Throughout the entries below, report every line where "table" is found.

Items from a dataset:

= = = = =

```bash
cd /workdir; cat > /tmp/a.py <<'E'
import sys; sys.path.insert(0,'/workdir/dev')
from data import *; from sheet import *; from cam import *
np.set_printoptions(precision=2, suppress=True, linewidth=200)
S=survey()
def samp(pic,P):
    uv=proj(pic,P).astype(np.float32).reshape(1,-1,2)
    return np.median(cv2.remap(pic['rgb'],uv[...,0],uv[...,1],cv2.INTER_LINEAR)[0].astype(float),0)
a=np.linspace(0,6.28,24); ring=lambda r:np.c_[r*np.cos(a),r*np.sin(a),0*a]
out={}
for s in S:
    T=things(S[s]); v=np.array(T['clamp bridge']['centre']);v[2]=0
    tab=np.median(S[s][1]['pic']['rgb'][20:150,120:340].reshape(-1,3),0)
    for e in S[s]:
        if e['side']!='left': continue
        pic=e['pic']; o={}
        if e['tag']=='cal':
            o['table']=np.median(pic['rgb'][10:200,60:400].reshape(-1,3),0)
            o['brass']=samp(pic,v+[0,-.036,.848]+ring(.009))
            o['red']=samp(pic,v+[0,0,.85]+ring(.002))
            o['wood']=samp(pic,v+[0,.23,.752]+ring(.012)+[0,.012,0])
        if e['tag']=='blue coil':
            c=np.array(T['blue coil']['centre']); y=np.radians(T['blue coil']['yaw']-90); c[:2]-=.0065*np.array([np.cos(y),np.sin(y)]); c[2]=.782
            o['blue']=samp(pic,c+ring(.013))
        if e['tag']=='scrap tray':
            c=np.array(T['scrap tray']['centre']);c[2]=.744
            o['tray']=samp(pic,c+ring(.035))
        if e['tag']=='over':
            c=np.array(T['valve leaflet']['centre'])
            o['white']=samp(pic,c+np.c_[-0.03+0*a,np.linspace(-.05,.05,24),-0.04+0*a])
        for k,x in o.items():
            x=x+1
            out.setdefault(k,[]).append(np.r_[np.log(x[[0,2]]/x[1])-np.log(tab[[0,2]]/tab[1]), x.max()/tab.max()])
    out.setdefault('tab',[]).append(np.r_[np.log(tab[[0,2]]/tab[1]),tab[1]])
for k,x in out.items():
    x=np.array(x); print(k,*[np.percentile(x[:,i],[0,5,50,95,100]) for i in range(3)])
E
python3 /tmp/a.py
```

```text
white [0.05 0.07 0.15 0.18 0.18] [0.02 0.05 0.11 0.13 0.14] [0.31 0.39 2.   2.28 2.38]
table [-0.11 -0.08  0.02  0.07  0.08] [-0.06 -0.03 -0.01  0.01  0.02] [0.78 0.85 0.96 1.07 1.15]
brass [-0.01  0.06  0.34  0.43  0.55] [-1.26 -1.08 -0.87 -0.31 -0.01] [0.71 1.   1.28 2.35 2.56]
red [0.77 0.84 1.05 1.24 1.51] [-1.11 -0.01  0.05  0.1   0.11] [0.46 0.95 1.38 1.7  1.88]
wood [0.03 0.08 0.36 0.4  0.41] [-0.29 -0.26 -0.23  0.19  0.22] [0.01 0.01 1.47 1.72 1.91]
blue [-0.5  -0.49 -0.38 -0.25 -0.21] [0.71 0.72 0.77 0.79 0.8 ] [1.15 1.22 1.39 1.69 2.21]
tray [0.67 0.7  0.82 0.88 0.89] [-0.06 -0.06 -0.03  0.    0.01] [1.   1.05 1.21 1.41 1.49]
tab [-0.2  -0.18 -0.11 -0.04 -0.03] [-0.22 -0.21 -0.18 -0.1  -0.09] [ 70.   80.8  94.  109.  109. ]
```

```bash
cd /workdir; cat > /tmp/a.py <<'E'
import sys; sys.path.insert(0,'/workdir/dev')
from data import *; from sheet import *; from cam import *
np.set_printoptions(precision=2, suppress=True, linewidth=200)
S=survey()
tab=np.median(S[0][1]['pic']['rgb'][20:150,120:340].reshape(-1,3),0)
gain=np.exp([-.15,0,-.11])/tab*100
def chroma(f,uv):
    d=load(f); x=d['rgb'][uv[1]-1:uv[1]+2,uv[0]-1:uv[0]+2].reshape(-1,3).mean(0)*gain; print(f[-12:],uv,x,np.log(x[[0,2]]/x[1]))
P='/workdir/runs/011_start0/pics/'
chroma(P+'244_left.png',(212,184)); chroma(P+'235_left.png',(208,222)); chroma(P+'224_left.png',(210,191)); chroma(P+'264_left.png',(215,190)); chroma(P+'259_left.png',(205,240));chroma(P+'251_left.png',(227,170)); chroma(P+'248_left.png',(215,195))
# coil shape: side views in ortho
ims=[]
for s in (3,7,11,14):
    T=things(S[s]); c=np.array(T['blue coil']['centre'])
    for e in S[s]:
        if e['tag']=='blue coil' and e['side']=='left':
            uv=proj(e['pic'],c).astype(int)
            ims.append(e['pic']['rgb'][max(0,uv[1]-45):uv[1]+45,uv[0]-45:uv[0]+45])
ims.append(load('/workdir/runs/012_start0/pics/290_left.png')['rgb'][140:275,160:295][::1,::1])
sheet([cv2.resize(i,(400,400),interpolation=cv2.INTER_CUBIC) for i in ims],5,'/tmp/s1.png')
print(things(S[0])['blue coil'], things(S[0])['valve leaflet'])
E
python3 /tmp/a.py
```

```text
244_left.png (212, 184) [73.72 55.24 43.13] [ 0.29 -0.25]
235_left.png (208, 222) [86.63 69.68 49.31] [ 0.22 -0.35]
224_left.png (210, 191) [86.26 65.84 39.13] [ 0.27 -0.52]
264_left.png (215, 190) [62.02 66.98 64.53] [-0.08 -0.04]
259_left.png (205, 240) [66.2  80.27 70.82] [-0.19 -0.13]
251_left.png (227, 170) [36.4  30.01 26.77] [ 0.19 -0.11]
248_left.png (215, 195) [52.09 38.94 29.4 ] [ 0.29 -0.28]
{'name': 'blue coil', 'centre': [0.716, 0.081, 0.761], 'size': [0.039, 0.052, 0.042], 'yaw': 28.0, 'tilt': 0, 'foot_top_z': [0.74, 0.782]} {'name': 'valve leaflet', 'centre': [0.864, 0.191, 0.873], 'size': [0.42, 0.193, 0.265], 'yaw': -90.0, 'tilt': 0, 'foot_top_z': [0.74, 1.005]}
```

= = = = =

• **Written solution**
            o['table']=np.median(pic['rgb'][10:200,60:400].reshape(-1,3),0)
table [-0.11 -0.08  0.02  0.07  0.08] [-0.06 -0.03 -0.01  0.01  0.02] [0.78 0.85 0.96 1.07 1.15]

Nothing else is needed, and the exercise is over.